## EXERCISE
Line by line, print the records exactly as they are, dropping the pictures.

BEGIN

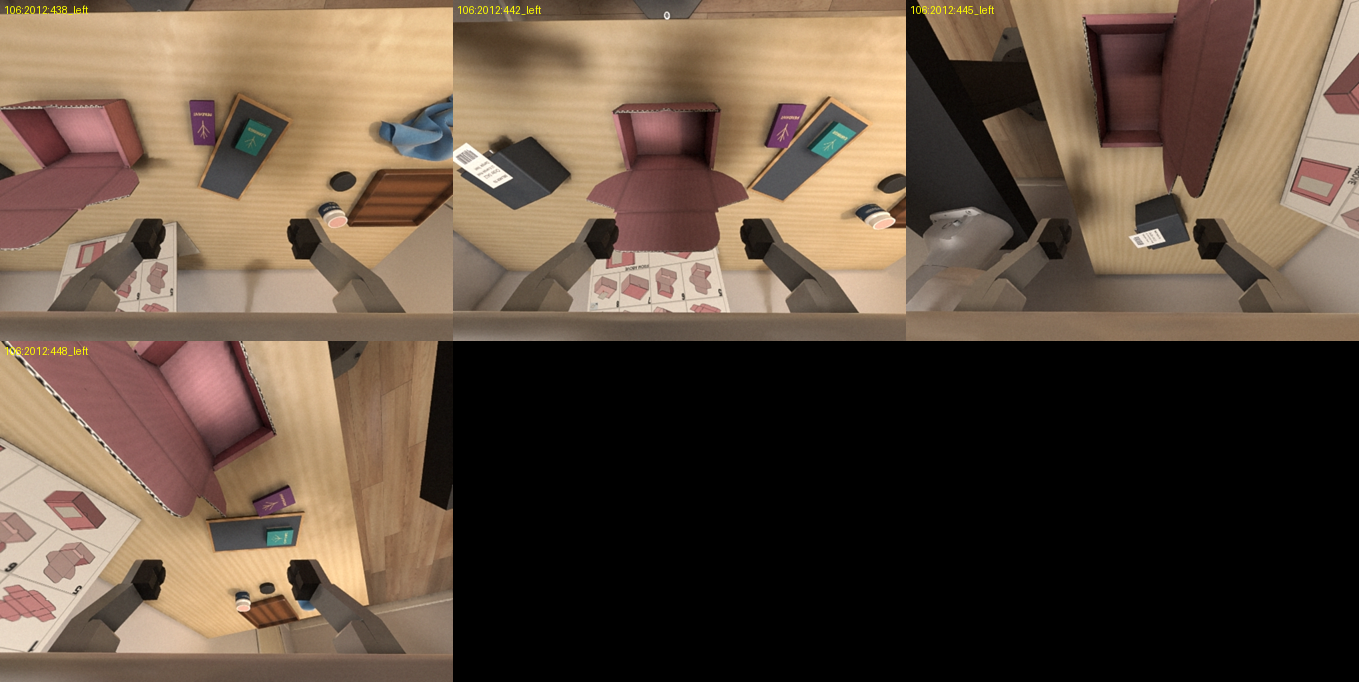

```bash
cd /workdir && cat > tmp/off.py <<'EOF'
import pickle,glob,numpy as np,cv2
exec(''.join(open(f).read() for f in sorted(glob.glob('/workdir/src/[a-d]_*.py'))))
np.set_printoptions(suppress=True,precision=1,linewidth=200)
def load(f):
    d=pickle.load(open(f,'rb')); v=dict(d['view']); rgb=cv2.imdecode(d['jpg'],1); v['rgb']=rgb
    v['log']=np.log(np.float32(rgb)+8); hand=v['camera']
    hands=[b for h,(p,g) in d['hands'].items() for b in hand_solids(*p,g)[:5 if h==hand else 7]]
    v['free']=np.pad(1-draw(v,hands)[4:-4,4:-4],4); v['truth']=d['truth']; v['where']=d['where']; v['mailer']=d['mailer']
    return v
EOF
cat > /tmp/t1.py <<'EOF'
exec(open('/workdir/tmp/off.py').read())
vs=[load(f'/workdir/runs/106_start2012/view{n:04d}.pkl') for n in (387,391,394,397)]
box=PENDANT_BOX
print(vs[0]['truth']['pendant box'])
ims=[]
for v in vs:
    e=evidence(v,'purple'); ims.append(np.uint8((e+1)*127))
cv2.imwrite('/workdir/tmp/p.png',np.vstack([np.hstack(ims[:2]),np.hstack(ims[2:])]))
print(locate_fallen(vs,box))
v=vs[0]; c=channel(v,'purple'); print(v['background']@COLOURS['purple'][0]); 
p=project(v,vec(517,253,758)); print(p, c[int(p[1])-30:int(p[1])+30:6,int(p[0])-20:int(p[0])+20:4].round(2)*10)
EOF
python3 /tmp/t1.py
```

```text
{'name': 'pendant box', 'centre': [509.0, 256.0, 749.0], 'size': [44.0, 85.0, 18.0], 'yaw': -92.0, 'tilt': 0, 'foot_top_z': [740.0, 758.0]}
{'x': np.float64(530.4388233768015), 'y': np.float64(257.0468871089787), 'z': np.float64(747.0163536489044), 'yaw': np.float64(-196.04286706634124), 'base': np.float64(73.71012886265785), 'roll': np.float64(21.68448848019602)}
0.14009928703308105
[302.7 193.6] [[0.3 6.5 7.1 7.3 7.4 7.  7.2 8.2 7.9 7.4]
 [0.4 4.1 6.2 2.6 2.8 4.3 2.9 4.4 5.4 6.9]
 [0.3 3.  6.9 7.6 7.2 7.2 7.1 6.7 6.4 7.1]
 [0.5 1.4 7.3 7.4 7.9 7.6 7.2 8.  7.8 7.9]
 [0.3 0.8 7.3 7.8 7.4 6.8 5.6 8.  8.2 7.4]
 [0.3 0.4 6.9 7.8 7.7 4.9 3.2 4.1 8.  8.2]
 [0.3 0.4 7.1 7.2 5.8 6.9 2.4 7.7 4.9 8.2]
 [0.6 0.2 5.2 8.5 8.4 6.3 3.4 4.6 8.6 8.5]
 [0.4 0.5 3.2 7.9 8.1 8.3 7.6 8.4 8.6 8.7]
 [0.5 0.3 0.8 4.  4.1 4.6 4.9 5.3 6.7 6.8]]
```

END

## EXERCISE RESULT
```bash
cd /workdir && cat > tmp/off.py <<'EOF'
import pickle,glob,numpy as np,cv2
exec(''.join(open(f).read() for f in sorted(glob.glob('/workdir/src/[a-d]_*.py'))))
np.set_printoptions(suppress=True,precision=1,linewidth=200)
def load(f):
    d=pickle.load(open(f,'rb')); v=dict(d['view']); rgb=cv2.imdecode(d['jpg'],1); v['rgb']=rgb
    v['log']=np.log(np.float32(rgb)+8); hand=v['camera']
    hands=[b for h,(p,g) in d['hands'].items() for b in hand_solids(*p,g)[:5 if h==hand else 7]]
    v['free']=np.pad(1-draw(v,hands)[4:-4,4:-4],4); v['truth']=d['truth']; v['where']=d['where']; v['mailer']=d['mailer']
    return v
EOF
cat > /tmp/t1.py <<'EOF'
exec(open('/workdir/tmp/off.py').read())
vs=[load(f'/workdir/runs/106_start2012/view{n:04d}.pkl') for n in (387,391,394,397)]
box=PENDANT_BOX
print(vs[0]['truth']['pendant box'])
ims=[]
for v in vs:
    e=evidence(v,'purple'); ims.append(np.uint8((e+1)*127))
cv2.imwrite('/workdir/tmp/p.png',np.vstack([np.hstack(ims[:2]),np.hstack(ims[2:])]))
print(locate_fallen(vs,box))
v=vs[0]; c=channel(v,'purple'); print(v['background']@COLOURS['purple'][0]); 
p=project(v,vec(517,253,758)); print(p, c[int(p[1])-30:int(p[1])+30:6,int(p[0])-20:int(p[0])+20:4].round(2)*10)
EOF
python3 /tmp/t1.py
```

```text
{'name': 'pendant box', 'centre': [509.0, 256.0, 749.0], 'size': [44.0, 85.0, 18.0], 'yaw': -92.0, 'tilt': 0, 'foot_top_z': [740.0, 758.0]}
{'x': np.float64(530.4388233768015), 'y': np.float64(257.0468871089787), 'z': np.float64(747.0163536489044), 'yaw': np.float64(-196.04286706634124), 'base': np.float64(73.71012886265785), 'roll': np.float64(21.68448848019602)}
0.14009928703308105
[302.7 193.6] [[0.3 6.5 7.1 7.3 7.4 7.  7.2 8.2 7.9 7.4]
 [0.4 4.1 6.2 2.6 2.8 4.3 2.9 4.4 5.4 6.9]
 [0.3 3.  6.9 7.6 7.2 7.2 7.1 6.7 6.4 7.1]
 [0.5 1.4 7.3 7.4 7.9 7.6 7.2 8.  7.8 7.9]
 [0.3 0.8 7.3 7.8 7.4 6.8 5.6 8.  8.2 7.4]
 [0.3 0.4 6.9 7.8 7.7 4.9 3.2 4.1 8.  8.2]
 [0.3 0.4 7.1 7.2 5.8 6.9 2.4 7.7 4.9 8.2]
 [0.6 0.2 5.2 8.5 8.4 6.3 3.4 4.6 8.6 8.5]
 [0.4 0.5 3.2 7.9 8.1 8.3 7.6 8.4 8.6 8.7]
 [0.5 0.3 0.8 4.  4.1 4.6 4.9 5.3 6.7 6.8]]
```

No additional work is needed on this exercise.